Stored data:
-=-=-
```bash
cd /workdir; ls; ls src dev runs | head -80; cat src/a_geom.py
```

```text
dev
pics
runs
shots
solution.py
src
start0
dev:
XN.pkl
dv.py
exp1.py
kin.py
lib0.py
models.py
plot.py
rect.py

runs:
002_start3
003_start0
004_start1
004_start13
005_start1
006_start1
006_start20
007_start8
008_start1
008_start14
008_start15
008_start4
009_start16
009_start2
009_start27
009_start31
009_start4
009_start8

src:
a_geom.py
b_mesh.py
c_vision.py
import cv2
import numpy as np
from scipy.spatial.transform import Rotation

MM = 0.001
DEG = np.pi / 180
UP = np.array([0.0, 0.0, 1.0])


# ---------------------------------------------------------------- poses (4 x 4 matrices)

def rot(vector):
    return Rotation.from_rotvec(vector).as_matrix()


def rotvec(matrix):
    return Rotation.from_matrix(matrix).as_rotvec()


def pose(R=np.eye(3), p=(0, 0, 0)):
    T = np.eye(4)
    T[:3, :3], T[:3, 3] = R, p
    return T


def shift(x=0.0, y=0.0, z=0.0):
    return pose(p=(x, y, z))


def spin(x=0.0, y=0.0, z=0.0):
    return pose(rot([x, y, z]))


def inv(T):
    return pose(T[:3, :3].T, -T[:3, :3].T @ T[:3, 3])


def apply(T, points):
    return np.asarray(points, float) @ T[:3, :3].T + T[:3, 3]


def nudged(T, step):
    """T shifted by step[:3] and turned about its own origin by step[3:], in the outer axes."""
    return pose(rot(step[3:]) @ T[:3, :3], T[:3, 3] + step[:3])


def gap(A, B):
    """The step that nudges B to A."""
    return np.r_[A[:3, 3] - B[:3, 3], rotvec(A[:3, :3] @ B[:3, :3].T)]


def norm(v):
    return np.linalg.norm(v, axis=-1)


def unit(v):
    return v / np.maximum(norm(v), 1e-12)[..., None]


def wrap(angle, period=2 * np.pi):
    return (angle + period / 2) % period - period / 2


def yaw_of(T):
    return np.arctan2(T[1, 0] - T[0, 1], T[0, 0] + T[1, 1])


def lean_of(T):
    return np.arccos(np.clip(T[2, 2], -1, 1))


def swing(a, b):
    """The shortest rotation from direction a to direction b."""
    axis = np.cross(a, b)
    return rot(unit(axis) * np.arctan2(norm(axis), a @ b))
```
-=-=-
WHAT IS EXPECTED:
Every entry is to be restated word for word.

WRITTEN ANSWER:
```bash
cd /workdir; ls; ls src dev runs | head -80; cat src/a_geom.py
```

```text
dev
pics
runs
shots
solution.py
src
start0
dev:
XN.pkl
dv.py
exp1.py
kin.py
lib0.py
models.py
plot.py
rect.py

runs:
002_start3
003_start0
004_start1
004_start13
005_start1
006_start1
006_start20
007_start8
008_start1
008_start14
008_start15
008_start4
009_start16
009_start2
009_start27
009_start31
009_start4
009_start8

src:
a_geom.py
b_mesh.py
c_vision.py
import cv2
import numpy as np
from scipy.spatial.transform import Rotation

MM = 0.001
DEG = np.pi / 180
UP = np.array([0.0, 0.0, 1.0])


# ---------------------------------------------------------------- poses (4 x 4 matrices)

def rot(vector):
    return Rotation.from_rotvec(vector).as_matrix()


def rotvec(matrix):
    return Rotation.from_matrix(matrix).as_rotvec()


def pose(R=np.eye(3), p=(0, 0, 0)):
    T = np.eye(4)
    T[:3, :3], T[:3, 3] = R, p
    return T


def shift(x=0.0, y=0.0, z=0.0):
    return pose(p=(x, y, z))


def spin(x=0.0, y=0.0, z=0.0):
    return pose(rot([x, y, z]))


def inv(T):
    return pose(T[:3, :3].T, -T[:3, :3].T @ T[:3, 3])


def apply(T, points):
    return np.asarray(points, float) @ T[:3, :3].T + T[:3, 3]


def nudged(T, step):
    """T shifted by step[:3] and turned about its own origin by step[3:], in the outer axes."""
    return pose(rot(step[3:]) @ T[:3, :3], T[:3, 3] + step[:3])


def gap(A, B):
    """The step that nudges B to A."""
    return np.r_[A[:3, 3] - B[:3, 3], rotvec(A[:3, :3] @ B[:3, :3].T)]


def norm(v):
    return np.linalg.norm(v, axis=-1)


def unit(v):
    return v / np.maximum(norm(v), 1e-12)[..., None]


def wrap(angle, period=2 * np.pi):
    return (angle + period / 2) % period - period / 2


def yaw_of(T):
    return np.arctan2(T[1, 0] - T[0, 1], T[0, 0] + T[1, 1])


def lean_of(T):
    return np.arccos(np.clip(T[2, 2], -1, 1))


def swing(a, b):
    """The shortest rotation from direction a to direction b."""
    axis = np.cross(a, b)
    return rot(unit(axis) * np.arctan2(norm(axis), a @ b))
```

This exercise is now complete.